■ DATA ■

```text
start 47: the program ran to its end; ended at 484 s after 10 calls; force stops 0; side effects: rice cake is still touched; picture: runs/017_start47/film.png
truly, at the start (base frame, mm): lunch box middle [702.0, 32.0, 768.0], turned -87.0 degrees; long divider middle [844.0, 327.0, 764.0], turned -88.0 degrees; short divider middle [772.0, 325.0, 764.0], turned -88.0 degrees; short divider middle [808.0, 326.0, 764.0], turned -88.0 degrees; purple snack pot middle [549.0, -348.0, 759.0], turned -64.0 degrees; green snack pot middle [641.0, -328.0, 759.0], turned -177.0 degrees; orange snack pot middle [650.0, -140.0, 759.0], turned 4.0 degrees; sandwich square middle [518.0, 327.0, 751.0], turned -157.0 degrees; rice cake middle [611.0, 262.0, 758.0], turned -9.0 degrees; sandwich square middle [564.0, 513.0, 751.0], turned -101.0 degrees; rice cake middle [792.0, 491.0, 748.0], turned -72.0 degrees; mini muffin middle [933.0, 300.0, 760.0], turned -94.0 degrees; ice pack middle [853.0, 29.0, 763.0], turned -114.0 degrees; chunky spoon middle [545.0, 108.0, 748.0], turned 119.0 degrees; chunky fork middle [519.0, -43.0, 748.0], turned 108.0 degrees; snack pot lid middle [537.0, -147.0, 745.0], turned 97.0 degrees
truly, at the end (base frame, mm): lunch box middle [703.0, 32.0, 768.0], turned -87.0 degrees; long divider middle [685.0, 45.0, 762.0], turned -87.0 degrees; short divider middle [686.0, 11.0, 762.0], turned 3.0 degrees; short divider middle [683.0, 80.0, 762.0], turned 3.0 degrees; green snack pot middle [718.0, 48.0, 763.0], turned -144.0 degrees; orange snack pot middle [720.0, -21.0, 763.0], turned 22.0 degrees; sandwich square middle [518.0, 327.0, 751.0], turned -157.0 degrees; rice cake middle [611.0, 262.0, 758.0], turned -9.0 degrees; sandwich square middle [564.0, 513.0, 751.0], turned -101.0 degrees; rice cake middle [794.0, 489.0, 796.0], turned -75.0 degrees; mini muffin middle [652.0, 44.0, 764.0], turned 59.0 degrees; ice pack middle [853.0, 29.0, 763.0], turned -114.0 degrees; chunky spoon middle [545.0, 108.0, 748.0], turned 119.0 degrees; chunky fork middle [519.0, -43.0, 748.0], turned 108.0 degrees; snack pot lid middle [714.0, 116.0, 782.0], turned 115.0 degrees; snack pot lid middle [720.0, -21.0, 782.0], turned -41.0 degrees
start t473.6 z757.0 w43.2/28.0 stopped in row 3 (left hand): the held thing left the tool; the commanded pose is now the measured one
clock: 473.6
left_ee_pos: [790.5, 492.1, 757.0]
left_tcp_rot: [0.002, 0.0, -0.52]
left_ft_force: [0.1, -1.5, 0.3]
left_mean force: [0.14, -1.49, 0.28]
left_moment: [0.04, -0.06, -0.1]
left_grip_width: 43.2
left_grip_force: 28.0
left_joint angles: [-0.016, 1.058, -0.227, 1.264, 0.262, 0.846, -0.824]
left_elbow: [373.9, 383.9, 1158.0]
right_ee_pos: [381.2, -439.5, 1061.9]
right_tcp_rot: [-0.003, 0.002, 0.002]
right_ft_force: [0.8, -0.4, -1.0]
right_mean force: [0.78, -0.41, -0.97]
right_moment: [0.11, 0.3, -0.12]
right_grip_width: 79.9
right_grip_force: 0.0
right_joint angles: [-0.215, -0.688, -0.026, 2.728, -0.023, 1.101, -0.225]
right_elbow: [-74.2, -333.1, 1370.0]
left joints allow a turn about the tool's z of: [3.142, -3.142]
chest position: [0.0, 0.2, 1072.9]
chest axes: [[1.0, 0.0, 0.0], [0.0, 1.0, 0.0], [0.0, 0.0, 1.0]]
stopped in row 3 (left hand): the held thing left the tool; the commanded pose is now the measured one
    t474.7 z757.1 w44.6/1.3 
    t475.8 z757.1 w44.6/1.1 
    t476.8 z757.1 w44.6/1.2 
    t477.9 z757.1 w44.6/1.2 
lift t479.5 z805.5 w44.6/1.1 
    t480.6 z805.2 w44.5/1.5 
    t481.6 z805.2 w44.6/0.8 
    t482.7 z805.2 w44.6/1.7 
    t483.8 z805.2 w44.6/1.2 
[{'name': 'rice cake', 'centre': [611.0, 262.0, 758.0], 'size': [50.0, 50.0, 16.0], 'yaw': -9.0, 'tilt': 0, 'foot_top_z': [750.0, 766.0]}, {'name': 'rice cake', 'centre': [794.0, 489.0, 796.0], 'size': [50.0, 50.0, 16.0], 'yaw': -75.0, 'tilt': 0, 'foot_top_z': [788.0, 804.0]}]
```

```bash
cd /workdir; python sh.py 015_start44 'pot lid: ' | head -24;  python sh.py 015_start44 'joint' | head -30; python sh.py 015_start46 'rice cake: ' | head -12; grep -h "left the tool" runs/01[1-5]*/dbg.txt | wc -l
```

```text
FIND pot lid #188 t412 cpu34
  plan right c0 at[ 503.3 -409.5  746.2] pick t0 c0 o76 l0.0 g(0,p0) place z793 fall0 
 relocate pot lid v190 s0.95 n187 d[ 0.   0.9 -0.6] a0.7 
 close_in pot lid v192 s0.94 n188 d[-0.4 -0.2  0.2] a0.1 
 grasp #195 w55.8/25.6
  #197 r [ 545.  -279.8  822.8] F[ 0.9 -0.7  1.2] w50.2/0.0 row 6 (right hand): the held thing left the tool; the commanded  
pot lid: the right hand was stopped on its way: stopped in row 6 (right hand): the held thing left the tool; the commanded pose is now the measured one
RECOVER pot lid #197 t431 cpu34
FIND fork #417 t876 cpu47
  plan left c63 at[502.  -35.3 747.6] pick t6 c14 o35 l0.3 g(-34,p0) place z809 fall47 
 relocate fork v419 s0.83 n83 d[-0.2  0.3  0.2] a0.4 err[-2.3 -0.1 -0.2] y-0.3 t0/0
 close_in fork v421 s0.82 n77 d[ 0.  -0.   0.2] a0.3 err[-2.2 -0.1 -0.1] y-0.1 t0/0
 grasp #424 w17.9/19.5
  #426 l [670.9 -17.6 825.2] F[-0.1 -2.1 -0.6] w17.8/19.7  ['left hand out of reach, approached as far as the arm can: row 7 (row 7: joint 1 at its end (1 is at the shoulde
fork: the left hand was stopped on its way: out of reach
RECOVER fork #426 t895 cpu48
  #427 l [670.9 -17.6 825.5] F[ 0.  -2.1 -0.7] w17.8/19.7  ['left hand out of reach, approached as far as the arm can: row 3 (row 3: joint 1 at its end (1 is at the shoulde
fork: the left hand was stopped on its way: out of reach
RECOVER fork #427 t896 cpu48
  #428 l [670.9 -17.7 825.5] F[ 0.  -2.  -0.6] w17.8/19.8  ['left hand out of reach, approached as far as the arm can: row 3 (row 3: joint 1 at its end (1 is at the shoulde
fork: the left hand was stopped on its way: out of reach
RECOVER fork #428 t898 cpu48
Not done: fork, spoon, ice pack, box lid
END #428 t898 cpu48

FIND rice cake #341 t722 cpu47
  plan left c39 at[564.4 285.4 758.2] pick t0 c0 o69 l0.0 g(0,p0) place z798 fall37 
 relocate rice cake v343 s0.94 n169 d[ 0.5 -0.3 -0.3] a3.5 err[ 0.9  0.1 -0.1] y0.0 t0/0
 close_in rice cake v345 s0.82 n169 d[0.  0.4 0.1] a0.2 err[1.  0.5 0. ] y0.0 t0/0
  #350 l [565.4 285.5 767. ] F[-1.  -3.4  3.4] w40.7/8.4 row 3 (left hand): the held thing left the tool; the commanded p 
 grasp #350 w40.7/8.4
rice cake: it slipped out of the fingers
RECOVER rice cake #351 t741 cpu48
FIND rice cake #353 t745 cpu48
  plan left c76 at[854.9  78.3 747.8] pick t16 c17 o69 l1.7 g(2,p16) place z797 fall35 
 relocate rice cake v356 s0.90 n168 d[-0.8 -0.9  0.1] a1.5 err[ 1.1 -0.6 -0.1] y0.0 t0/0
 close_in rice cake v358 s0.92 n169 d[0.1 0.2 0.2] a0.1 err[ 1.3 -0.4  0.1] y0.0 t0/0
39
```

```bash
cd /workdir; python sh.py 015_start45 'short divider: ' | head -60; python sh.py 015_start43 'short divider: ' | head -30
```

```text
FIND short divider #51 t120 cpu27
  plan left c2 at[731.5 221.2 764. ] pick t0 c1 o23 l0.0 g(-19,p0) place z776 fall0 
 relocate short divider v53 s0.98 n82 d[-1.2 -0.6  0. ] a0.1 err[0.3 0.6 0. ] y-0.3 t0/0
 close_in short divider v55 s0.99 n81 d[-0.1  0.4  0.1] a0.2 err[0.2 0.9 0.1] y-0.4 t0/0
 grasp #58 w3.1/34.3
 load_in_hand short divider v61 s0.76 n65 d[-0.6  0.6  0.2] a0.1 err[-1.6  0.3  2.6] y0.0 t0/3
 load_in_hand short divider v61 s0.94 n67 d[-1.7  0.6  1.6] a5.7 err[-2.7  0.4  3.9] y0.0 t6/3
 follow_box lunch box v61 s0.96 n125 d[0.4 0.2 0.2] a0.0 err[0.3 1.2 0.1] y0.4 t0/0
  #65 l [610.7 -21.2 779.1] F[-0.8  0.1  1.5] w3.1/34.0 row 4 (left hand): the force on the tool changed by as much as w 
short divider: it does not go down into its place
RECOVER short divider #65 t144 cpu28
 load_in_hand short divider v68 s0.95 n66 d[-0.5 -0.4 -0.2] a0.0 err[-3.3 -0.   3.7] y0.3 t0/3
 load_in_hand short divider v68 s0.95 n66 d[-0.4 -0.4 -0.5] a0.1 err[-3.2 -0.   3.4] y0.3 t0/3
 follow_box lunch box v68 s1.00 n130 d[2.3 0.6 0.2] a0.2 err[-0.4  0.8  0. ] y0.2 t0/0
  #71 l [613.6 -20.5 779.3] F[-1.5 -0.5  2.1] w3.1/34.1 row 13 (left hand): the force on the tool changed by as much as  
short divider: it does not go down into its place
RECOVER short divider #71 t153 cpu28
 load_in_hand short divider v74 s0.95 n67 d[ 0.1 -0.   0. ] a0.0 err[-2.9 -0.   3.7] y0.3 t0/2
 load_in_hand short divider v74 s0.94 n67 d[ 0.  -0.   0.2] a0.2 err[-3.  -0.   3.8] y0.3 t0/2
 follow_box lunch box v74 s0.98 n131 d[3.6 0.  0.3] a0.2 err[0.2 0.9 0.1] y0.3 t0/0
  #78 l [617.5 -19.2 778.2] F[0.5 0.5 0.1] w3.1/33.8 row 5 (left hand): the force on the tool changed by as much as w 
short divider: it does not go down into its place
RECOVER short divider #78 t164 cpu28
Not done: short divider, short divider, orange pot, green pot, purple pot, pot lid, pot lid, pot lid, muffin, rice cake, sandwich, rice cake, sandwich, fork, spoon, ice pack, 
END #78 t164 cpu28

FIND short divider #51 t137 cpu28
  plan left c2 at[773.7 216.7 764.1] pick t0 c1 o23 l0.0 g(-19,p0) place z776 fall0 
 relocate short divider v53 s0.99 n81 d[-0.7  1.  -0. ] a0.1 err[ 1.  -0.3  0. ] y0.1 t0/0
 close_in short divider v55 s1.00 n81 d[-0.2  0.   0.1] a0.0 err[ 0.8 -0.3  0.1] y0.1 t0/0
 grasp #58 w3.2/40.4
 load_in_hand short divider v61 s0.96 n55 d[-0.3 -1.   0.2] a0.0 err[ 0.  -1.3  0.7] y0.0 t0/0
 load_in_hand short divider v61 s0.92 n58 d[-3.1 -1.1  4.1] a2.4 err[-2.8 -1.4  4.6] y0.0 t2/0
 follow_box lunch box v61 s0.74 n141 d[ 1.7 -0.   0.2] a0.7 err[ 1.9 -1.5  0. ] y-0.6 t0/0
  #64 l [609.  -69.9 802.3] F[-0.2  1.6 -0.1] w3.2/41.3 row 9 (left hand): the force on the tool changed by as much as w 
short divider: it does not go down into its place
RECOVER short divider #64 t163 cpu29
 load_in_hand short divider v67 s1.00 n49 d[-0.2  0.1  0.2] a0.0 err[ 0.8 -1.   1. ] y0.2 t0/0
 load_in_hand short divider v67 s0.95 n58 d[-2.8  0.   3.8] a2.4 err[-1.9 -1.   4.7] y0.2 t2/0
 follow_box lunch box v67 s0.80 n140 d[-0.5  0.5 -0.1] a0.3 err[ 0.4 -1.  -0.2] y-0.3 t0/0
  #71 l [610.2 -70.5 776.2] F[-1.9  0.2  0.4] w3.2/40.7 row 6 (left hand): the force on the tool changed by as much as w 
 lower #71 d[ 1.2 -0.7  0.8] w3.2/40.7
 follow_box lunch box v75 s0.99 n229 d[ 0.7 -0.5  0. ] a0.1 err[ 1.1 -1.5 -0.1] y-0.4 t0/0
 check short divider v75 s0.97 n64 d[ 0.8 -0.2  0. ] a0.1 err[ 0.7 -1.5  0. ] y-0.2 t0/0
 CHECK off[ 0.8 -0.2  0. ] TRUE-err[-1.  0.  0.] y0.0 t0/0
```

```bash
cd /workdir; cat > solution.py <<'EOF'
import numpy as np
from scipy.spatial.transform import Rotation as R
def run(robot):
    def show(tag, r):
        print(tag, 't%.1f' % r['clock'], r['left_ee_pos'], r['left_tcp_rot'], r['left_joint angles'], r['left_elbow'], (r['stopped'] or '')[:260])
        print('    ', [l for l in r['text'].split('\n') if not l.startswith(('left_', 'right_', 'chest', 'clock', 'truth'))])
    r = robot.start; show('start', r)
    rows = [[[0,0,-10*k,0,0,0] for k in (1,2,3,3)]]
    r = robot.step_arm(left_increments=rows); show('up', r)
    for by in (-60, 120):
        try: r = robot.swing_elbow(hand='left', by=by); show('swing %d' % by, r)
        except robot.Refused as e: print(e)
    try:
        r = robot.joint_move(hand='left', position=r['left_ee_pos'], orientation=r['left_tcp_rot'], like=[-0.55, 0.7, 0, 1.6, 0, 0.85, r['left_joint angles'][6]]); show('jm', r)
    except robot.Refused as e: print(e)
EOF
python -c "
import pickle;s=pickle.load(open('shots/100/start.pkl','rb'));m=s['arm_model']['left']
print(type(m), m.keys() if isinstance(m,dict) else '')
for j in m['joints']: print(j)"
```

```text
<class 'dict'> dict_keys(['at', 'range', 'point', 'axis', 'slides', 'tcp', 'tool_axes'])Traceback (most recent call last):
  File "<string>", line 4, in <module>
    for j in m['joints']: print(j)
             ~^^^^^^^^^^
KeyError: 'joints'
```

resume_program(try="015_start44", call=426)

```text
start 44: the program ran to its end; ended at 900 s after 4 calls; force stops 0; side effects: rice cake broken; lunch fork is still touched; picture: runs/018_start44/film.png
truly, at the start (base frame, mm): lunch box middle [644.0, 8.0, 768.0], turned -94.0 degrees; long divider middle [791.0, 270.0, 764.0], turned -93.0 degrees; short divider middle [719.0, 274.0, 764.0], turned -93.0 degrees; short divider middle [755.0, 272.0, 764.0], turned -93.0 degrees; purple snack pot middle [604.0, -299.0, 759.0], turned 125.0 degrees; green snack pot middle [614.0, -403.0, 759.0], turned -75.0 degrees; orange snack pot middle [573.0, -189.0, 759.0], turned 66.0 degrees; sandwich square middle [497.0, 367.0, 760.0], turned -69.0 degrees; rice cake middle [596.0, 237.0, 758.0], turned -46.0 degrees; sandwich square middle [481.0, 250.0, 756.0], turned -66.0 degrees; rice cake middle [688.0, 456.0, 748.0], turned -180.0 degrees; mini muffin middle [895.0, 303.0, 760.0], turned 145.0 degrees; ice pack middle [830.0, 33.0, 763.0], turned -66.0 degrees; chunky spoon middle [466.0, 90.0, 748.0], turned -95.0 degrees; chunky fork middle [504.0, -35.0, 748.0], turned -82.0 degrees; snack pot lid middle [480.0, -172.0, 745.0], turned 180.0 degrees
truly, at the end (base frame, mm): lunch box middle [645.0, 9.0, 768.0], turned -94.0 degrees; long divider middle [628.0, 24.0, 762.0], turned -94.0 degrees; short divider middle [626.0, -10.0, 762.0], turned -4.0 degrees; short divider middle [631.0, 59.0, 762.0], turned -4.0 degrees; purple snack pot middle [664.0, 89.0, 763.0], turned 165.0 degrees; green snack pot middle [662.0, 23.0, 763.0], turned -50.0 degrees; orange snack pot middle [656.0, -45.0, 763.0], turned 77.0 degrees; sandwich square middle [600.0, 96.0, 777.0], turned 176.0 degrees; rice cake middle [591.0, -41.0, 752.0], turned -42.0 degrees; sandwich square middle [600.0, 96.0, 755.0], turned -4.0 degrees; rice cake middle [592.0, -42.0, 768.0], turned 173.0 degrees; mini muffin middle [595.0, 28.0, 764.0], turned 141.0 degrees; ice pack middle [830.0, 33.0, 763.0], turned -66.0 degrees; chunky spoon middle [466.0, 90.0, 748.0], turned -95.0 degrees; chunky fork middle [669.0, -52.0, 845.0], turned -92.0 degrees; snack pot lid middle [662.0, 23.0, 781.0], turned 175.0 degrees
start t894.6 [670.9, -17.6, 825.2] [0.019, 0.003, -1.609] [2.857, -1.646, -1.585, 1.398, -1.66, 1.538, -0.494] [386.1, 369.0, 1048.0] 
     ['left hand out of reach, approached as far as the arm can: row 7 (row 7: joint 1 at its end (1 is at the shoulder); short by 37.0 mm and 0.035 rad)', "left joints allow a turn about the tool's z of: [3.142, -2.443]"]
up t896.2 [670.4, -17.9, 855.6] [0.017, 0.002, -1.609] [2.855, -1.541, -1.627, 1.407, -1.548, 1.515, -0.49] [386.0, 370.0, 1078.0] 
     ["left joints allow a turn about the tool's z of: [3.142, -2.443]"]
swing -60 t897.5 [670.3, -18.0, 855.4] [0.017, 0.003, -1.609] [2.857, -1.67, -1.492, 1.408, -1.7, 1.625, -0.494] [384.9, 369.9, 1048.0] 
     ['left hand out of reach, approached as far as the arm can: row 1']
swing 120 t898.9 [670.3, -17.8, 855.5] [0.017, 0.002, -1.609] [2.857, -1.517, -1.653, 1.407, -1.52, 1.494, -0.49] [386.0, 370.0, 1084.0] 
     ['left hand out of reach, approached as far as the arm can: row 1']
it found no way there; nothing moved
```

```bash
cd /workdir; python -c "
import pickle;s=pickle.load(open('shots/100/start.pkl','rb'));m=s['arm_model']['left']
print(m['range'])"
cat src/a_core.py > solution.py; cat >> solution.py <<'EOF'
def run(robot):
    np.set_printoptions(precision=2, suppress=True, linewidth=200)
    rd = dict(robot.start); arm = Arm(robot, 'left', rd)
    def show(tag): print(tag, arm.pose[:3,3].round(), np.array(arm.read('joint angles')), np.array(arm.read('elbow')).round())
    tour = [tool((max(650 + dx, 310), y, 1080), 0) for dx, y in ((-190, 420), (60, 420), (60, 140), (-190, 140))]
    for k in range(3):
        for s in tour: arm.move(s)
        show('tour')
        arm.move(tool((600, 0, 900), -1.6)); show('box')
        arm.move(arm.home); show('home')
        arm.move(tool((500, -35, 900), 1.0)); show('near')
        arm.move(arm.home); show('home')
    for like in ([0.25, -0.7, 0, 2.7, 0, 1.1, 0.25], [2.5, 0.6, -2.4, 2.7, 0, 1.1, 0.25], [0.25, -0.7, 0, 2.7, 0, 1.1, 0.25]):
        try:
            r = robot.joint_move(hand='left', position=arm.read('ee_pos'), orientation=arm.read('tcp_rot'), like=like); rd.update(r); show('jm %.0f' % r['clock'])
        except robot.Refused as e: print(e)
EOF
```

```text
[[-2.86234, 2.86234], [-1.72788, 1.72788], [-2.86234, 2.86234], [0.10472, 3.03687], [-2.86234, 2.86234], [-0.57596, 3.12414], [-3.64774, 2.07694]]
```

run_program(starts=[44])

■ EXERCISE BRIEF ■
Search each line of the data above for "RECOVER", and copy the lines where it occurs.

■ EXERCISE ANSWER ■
RECOVER pot lid #197 t431 cpu34
RECOVER fork #426 t895 cpu48
RECOVER fork #427 t896 cpu48
RECOVER fork #428 t898 cpu48
RECOVER rice cake #351 t741 cpu48
RECOVER short divider #65 t144 cpu28
RECOVER short divider #71 t153 cpu28
RECOVER short divider #78 t164 cpu28
RECOVER short divider #64 t163 cpu29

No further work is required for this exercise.